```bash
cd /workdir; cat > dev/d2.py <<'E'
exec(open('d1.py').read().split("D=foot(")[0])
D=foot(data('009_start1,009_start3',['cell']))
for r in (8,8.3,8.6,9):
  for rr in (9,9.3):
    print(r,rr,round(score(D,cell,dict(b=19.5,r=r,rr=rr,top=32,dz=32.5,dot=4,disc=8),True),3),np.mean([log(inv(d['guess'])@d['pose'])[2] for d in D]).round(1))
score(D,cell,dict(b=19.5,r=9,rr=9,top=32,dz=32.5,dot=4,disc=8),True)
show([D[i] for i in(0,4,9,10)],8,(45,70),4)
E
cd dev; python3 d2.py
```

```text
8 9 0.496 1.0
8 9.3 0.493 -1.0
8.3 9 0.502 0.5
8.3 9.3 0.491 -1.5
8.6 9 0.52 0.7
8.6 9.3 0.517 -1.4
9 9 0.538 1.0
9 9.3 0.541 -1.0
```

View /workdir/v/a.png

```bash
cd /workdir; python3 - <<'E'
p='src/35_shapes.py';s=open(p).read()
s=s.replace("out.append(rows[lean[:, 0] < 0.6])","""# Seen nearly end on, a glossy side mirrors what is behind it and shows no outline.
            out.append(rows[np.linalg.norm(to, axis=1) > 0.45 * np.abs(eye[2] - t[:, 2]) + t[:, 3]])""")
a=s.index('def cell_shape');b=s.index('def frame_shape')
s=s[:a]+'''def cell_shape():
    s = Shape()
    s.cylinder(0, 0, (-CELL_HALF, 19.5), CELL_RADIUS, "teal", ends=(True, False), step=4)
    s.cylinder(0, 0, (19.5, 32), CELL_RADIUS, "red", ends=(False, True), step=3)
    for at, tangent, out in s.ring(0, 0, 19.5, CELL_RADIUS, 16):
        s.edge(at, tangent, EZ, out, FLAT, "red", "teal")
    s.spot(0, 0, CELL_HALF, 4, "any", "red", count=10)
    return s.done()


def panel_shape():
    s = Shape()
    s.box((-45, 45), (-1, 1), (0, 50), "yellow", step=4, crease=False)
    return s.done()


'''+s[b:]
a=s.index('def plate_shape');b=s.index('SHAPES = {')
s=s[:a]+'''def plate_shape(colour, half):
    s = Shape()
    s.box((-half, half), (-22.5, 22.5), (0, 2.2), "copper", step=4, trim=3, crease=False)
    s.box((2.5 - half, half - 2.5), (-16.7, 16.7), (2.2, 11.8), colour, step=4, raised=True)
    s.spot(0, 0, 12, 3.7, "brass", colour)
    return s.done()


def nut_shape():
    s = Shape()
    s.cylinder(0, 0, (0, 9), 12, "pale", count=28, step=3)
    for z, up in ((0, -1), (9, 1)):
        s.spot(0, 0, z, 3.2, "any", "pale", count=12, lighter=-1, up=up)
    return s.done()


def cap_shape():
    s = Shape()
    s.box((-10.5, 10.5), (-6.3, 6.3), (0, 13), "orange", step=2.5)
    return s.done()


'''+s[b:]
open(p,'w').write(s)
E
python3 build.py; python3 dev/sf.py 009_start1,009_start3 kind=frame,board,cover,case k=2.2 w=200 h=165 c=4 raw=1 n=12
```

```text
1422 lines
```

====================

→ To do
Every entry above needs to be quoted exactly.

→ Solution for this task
```bash
cd /workdir; cat > dev/d2.py <<'E'
exec(open('d1.py').read().split("D=foot(")[0])
D=foot(data('009_start1,009_start3',['cell']))
for r in (8,8.3,8.6,9):
  for rr in (9,9.3):
    print(r,rr,round(score(D,cell,dict(b=19.5,r=r,rr=rr,top=32,dz=32.5,dot=4,disc=8),True),3),np.mean([log(inv(d['guess'])@d['pose'])[2] for d in D]).round(1))
score(D,cell,dict(b=19.5,r=9,rr=9,top=32,dz=32.5,dot=4,disc=8),True)
show([D[i] for i in(0,4,9,10)],8,(45,70),4)
E
cd dev; python3 d2.py
```

```text
8 9 0.496 1.0
8 9.3 0.493 -1.0
8.3 9 0.502 0.5
8.3 9.3 0.491 -1.5
8.6 9 0.52 0.7
8.6 9.3 0.517 -1.4
9 9 0.538 1.0
9 9.3 0.541 -1.0
```

View /workdir/v/a.png

```bash
cd /workdir; python3 - <<'E'
p='src/35_shapes.py';s=open(p).read()
s=s.replace("out.append(rows[lean[:, 0] < 0.6])","""# Seen nearly end on, a glossy side mirrors what is behind it and shows no outline.
            out.append(rows[np.linalg.norm(to, axis=1) > 0.45 * np.abs(eye[2] - t[:, 2]) + t[:, 3]])""")
a=s.index('def cell_shape');b=s.index('def frame_shape')
s=s[:a]+'''def cell_shape():
    s = Shape()
    s.cylinder(0, 0, (-CELL_HALF, 19.5), CELL_RADIUS, "teal", ends=(True, False), step=4)
    s.cylinder(0, 0, (19.5, 32), CELL_RADIUS, "red", ends=(False, True), step=3)
    for at, tangent, out in s.ring(0, 0, 19.5, CELL_RADIUS, 16):
        s.edge(at, tangent, EZ, out, FLAT, "red", "teal")
    s.spot(0, 0, CELL_HALF, 4, "any", "red", count=10)
    return s.done()


def panel_shape():
    s = Shape()
    s.box((-45, 45), (-1, 1), (0, 50), "yellow", step=4, crease=False)
    return s.done()


'''+s[b:]
a=s.index('def plate_shape');b=s.index('SHAPES = {')
s=s[:a]+'''def plate_shape(colour, half):
    s = Shape()
    s.box((-half, half), (-22.5, 22.5), (0, 2.2), "copper", step=4, trim=3, crease=False)
    s.box((2.5 - half, half - 2.5), (-16.7, 16.7), (2.2, 11.8), colour, step=4, raised=True)
    s.spot(0, 0, 12, 3.7, "brass", colour)
    return s.done()


def nut_shape():
    s = Shape()
    s.cylinder(0, 0, (0, 9), 12, "pale", count=28, step=3)
    for z, up in ((0, -1), (9, 1)):
        s.spot(0, 0, z, 3.2, "any", "pale", count=12, lighter=-1, up=up)
    return s.done()


def cap_shape():
    s = Shape()
    s.box((-10.5, 10.5), (-6.3, 6.3), (0, 13), "orange", step=2.5)
    return s.done()


'''+s[b:]
open(p,'w').write(s)
E
python3 build.py; python3 dev/sf.py 009_start1,009_start3 kind=frame,board,cover,case k=2.2 w=200 h=165 c=4 raw=1 n=12
```

```text
1422 lines
```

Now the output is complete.